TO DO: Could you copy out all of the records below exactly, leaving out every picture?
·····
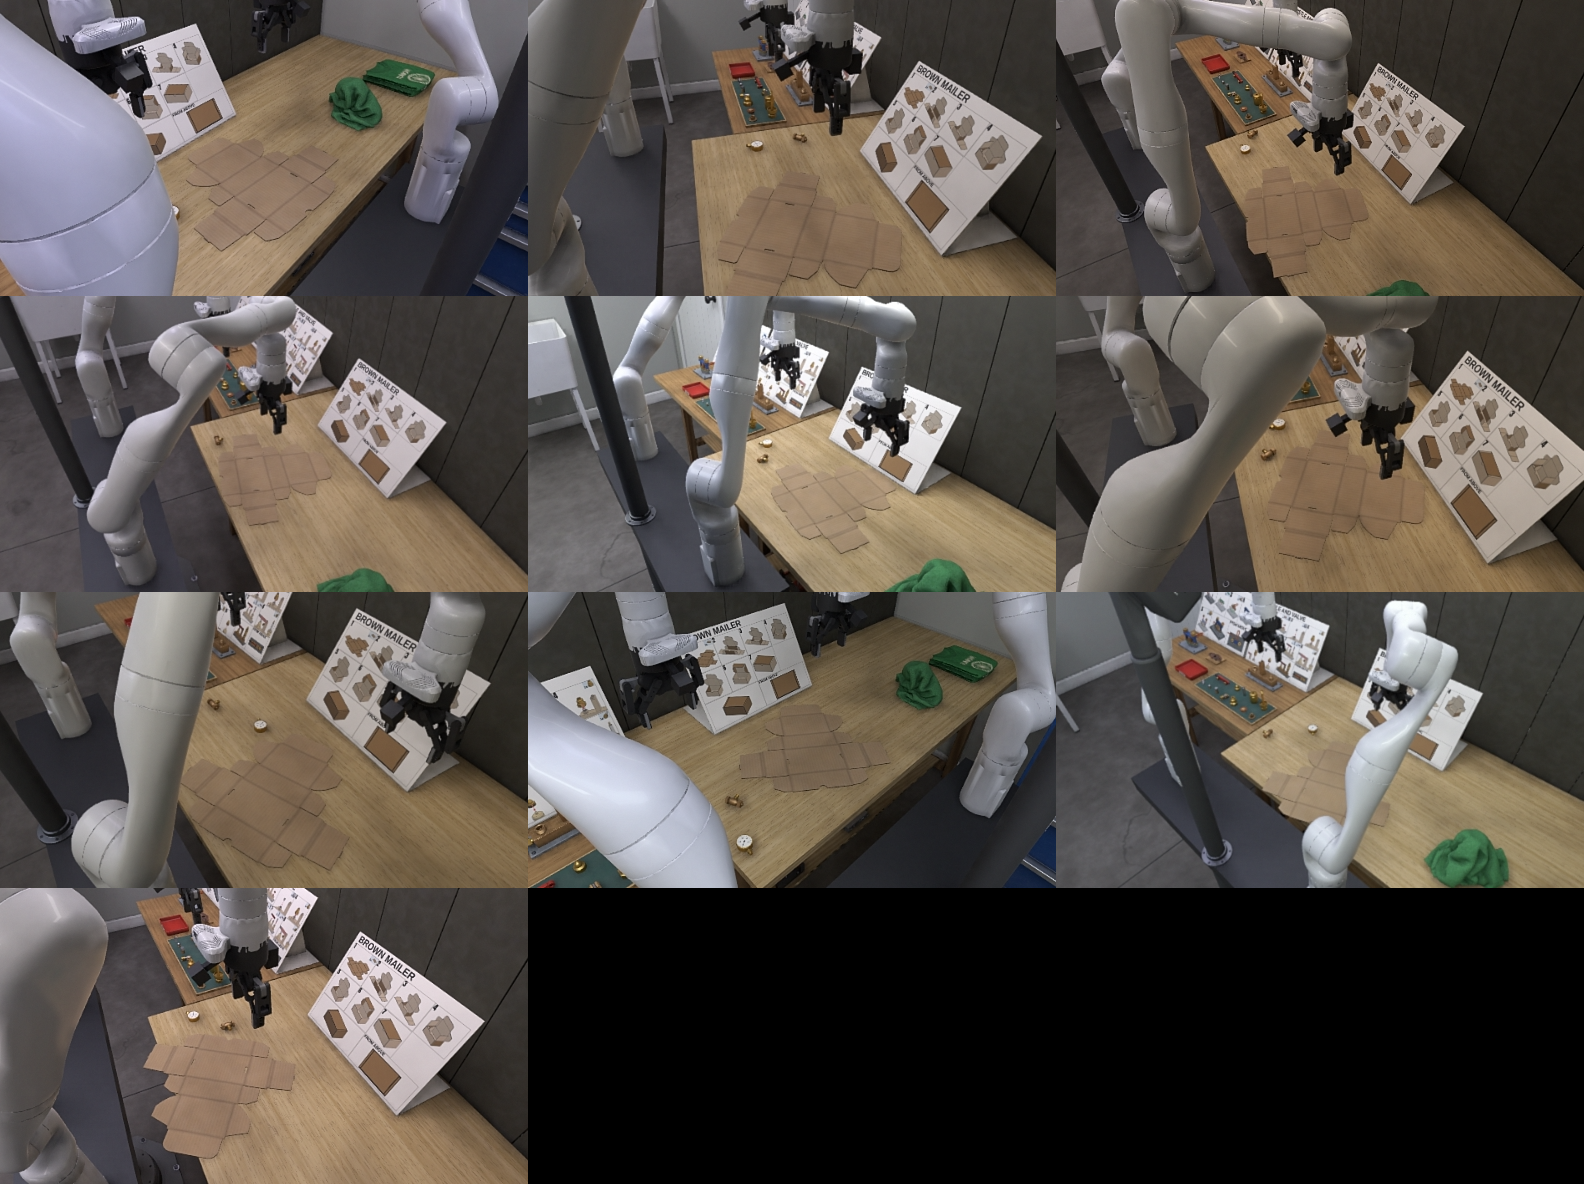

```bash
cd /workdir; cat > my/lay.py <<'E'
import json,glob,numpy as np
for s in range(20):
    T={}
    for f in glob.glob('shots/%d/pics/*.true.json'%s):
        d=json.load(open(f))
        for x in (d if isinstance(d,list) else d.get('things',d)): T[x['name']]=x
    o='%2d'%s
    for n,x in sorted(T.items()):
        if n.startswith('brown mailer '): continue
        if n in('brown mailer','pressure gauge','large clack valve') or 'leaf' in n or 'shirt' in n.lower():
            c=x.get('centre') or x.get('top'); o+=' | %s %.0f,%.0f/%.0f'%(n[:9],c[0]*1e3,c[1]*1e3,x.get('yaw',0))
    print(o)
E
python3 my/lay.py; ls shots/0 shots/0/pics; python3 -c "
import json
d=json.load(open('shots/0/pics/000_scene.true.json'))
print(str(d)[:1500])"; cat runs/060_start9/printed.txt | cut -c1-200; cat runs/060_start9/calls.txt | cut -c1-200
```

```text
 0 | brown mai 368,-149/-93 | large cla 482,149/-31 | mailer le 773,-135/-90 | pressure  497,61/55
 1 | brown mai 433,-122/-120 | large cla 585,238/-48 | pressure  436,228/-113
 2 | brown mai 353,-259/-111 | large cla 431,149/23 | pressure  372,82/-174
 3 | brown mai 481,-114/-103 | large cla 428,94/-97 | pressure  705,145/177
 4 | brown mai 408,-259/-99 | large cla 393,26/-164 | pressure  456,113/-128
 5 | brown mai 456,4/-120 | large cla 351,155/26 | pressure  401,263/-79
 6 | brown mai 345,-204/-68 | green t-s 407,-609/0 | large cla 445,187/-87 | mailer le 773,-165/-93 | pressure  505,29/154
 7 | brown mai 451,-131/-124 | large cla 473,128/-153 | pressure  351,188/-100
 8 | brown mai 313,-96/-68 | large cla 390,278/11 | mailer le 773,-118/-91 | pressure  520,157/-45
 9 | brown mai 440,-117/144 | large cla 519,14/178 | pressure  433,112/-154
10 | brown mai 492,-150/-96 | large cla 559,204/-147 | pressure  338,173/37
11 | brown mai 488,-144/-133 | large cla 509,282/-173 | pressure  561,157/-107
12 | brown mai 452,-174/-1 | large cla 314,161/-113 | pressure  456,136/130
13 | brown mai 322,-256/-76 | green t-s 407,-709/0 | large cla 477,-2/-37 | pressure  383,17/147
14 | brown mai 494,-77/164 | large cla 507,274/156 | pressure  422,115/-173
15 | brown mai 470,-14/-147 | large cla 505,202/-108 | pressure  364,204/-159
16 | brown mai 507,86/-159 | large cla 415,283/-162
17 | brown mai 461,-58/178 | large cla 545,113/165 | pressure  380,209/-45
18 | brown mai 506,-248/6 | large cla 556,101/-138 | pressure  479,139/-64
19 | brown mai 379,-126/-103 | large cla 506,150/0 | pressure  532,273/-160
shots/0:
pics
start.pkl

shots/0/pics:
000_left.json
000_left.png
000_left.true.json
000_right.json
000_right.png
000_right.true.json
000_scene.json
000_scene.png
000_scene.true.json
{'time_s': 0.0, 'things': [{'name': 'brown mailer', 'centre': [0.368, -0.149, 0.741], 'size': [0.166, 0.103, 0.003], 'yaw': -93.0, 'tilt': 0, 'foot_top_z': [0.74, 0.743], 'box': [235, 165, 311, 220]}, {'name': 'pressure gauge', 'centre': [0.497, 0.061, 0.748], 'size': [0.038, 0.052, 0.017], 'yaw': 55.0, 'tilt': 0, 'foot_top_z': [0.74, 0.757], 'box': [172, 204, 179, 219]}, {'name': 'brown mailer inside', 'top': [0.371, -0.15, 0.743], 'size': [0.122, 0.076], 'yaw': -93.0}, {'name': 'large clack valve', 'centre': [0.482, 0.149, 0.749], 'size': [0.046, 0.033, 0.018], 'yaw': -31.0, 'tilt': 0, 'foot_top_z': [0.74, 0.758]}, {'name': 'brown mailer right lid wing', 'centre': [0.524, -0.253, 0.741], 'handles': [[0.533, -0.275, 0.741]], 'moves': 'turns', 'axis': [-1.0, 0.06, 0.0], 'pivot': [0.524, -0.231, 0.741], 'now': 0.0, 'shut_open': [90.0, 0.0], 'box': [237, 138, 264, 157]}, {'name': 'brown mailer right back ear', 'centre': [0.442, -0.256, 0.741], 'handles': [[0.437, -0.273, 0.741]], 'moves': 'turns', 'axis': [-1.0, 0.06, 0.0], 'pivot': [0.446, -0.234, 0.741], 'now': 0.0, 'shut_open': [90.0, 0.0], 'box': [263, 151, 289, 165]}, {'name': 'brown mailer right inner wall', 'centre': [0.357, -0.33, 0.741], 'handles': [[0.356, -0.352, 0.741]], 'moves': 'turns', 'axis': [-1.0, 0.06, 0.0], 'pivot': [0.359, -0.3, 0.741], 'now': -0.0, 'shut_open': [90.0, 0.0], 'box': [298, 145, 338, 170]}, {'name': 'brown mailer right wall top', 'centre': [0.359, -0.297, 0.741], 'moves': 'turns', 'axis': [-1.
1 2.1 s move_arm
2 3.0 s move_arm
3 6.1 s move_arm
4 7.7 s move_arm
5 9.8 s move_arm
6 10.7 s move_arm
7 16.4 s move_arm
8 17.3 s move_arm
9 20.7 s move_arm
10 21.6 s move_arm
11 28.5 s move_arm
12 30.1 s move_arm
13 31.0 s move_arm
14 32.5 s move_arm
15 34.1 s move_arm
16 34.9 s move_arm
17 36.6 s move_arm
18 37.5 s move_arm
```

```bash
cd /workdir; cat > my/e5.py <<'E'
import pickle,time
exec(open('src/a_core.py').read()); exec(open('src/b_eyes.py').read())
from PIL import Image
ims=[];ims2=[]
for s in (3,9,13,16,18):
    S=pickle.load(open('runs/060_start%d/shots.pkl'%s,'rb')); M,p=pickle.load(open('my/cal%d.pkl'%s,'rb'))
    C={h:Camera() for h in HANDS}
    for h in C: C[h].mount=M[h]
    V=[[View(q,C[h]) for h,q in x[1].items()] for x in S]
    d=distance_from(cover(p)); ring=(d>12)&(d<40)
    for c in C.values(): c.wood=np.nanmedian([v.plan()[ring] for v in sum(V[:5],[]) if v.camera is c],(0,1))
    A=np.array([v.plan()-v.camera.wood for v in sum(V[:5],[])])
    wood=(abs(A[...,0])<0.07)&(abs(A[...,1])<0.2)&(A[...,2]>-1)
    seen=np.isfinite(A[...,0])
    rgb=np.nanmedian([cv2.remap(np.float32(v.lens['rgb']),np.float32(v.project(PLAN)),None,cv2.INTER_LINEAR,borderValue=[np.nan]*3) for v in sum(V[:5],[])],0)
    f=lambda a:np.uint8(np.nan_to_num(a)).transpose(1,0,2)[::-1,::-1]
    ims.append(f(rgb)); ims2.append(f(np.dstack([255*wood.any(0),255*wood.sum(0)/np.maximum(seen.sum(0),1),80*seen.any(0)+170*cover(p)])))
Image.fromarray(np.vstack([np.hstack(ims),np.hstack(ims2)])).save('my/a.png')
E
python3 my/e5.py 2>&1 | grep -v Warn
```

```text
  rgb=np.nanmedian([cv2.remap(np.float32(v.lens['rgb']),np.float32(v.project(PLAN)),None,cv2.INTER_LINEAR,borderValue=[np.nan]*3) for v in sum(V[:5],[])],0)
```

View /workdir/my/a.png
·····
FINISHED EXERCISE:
```bash
cd /workdir; cat > my/lay.py <<'E'
import json,glob,numpy as np
for s in range(20):
    T={}
    for f in glob.glob('shots/%d/pics/*.true.json'%s):
        d=json.load(open(f))
        for x in (d if isinstance(d,list) else d.get('things',d)): T[x['name']]=x
    o='%2d'%s
    for n,x in sorted(T.items()):
        if n.startswith('brown mailer '): continue
        if n in('brown mailer','pressure gauge','large clack valve') or 'leaf' in n or 'shirt' in n.lower():
            c=x.get('centre') or x.get('top'); o+=' | %s %.0f,%.0f/%.0f'%(n[:9],c[0]*1e3,c[1]*1e3,x.get('yaw',0))
    print(o)
E
python3 my/lay.py; ls shots/0 shots/0/pics; python3 -c "
import json
d=json.load(open('shots/0/pics/000_scene.true.json'))
print(str(d)[:1500])"; cat runs/060_start9/printed.txt | cut -c1-200; cat runs/060_start9/calls.txt | cut -c1-200
```

```text
 0 | brown mai 368,-149/-93 | large cla 482,149/-31 | mailer le 773,-135/-90 | pressure  497,61/55
 1 | brown mai 433,-122/-120 | large cla 585,238/-48 | pressure  436,228/-113
 2 | brown mai 353,-259/-111 | large cla 431,149/23 | pressure  372,82/-174
 3 | brown mai 481,-114/-103 | large cla 428,94/-97 | pressure  705,145/177
 4 | brown mai 408,-259/-99 | large cla 393,26/-164 | pressure  456,113/-128
 5 | brown mai 456,4/-120 | large cla 351,155/26 | pressure  401,263/-79
 6 | brown mai 345,-204/-68 | green t-s 407,-609/0 | large cla 445,187/-87 | mailer le 773,-165/-93 | pressure  505,29/154
 7 | brown mai 451,-131/-124 | large cla 473,128/-153 | pressure  351,188/-100
 8 | brown mai 313,-96/-68 | large cla 390,278/11 | mailer le 773,-118/-91 | pressure  520,157/-45
 9 | brown mai 440,-117/144 | large cla 519,14/178 | pressure  433,112/-154
10 | brown mai 492,-150/-96 | large cla 559,204/-147 | pressure  338,173/37
11 | brown mai 488,-144/-133 | large cla 509,282/-173 | pressure  561,157/-107
12 | brown mai 452,-174/-1 | large cla 314,161/-113 | pressure  456,136/130
13 | brown mai 322,-256/-76 | green t-s 407,-709/0 | large cla 477,-2/-37 | pressure  383,17/147
14 | brown mai 494,-77/164 | large cla 507,274/156 | pressure  422,115/-173
15 | brown mai 470,-14/-147 | large cla 505,202/-108 | pressure  364,204/-159
16 | brown mai 507,86/-159 | large cla 415,283/-162
17 | brown mai 461,-58/178 | large cla 545,113/165 | pressure  380,209/-45
18 | brown mai 506,-248/6 | large cla 556,101/-138 | pressure  479,139/-64
19 | brown mai 379,-126/-103 | large cla 506,150/0 | pressure  532,273/-160
shots/0:
pics
start.pkl

shots/0/pics:
000_left.json
000_left.png
000_left.true.json
000_right.json
000_right.png
000_right.true.json
000_scene.json
000_scene.png
000_scene.true.json
{'time_s': 0.0, 'things': [{'name': 'brown mailer', 'centre': [0.368, -0.149, 0.741], 'size': [0.166, 0.103, 0.003], 'yaw': -93.0, 'tilt': 0, 'foot_top_z': [0.74, 0.743], 'box': [235, 165, 311, 220]}, {'name': 'pressure gauge', 'centre': [0.497, 0.061, 0.748], 'size': [0.038, 0.052, 0.017], 'yaw': 55.0, 'tilt': 0, 'foot_top_z': [0.74, 0.757], 'box': [172, 204, 179, 219]}, {'name': 'brown mailer inside', 'top': [0.371, -0.15, 0.743], 'size': [0.122, 0.076], 'yaw': -93.0}, {'name': 'large clack valve', 'centre': [0.482, 0.149, 0.749], 'size': [0.046, 0.033, 0.018], 'yaw': -31.0, 'tilt': 0, 'foot_top_z': [0.74, 0.758]}, {'name': 'brown mailer right lid wing', 'centre': [0.524, -0.253, 0.741], 'handles': [[0.533, -0.275, 0.741]], 'moves': 'turns', 'axis': [-1.0, 0.06, 0.0], 'pivot': [0.524, -0.231, 0.741], 'now': 0.0, 'shut_open': [90.0, 0.0], 'box': [237, 138, 264, 157]}, {'name': 'brown mailer right back ear', 'centre': [0.442, -0.256, 0.741], 'handles': [[0.437, -0.273, 0.741]], 'moves': 'turns', 'axis': [-1.0, 0.06, 0.0], 'pivot': [0.446, -0.234, 0.741], 'now': 0.0, 'shut_open': [90.0, 0.0], 'box': [263, 151, 289, 165]}, {'name': 'brown mailer right inner wall', 'centre': [0.357, -0.33, 0.741], 'handles': [[0.356, -0.352, 0.741]], 'moves': 'turns', 'axis': [-1.0, 0.06, 0.0], 'pivot': [0.359, -0.3, 0.741], 'now': -0.0, 'shut_open': [90.0, 0.0], 'box': [298, 145, 338, 170]}, {'name': 'brown mailer right wall top', 'centre': [0.359, -0.297, 0.741], 'moves': 'turns', 'axis': [-1.
1 2.1 s move_arm
2 3.0 s move_arm
3 6.1 s move_arm
4 7.7 s move_arm
5 9.8 s move_arm
6 10.7 s move_arm
7 16.4 s move_arm
8 17.3 s move_arm
9 20.7 s move_arm
10 21.6 s move_arm
11 28.5 s move_arm
12 30.1 s move_arm
13 31.0 s move_arm
14 32.5 s move_arm
15 34.1 s move_arm
16 34.9 s move_arm
17 36.6 s move_arm
18 37.5 s move_arm
```

```bash
cd /workdir; cat > my/e5.py <<'E'
import pickle,time
exec(open('src/a_core.py').read()); exec(open('src/b_eyes.py').read())
from PIL import Image
ims=[];ims2=[]
for s in (3,9,13,16,18):
    S=pickle.load(open('runs/060_start%d/shots.pkl'%s,'rb')); M,p=pickle.load(open('my/cal%d.pkl'%s,'rb'))
    C={h:Camera() for h in HANDS}
    for h in C: C[h].mount=M[h]
    V=[[View(q,C[h]) for h,q in x[1].items()] for x in S]
    d=distance_from(cover(p)); ring=(d>12)&(d<40)
    for c in C.values(): c.wood=np.nanmedian([v.plan()[ring] for v in sum(V[:5],[]) if v.camera is c],(0,1))
    A=np.array([v.plan()-v.camera.wood for v in sum(V[:5],[])])
    wood=(abs(A[...,0])<0.07)&(abs(A[...,1])<0.2)&(A[...,2]>-1)
    seen=np.isfinite(A[...,0])
    rgb=np.nanmedian([cv2.remap(np.float32(v.lens['rgb']),np.float32(v.project(PLAN)),None,cv2.INTER_LINEAR,borderValue=[np.nan]*3) for v in sum(V[:5],[])],0)
    f=lambda a:np.uint8(np.nan_to_num(a)).transpose(1,0,2)[::-1,::-1]
    ims.append(f(rgb)); ims2.append(f(np.dstack([255*wood.any(0),255*wood.sum(0)/np.maximum(seen.sum(0),1),80*seen.any(0)+170*cover(p)])))
Image.fromarray(np.vstack([np.hstack(ims),np.hstack(ims2)])).save('my/a.png')
E
python3 my/e5.py 2>&1 | grep -v Warn
```

```text
  rgb=np.nanmedian([cv2.remap(np.float32(v.lens['rgb']),np.float32(v.project(PLAN)),None,cv2.INTER_LINEAR,borderValue=[np.nan]*3) for v in sum(V[:5],[])],0)
```

View /workdir/my/a.png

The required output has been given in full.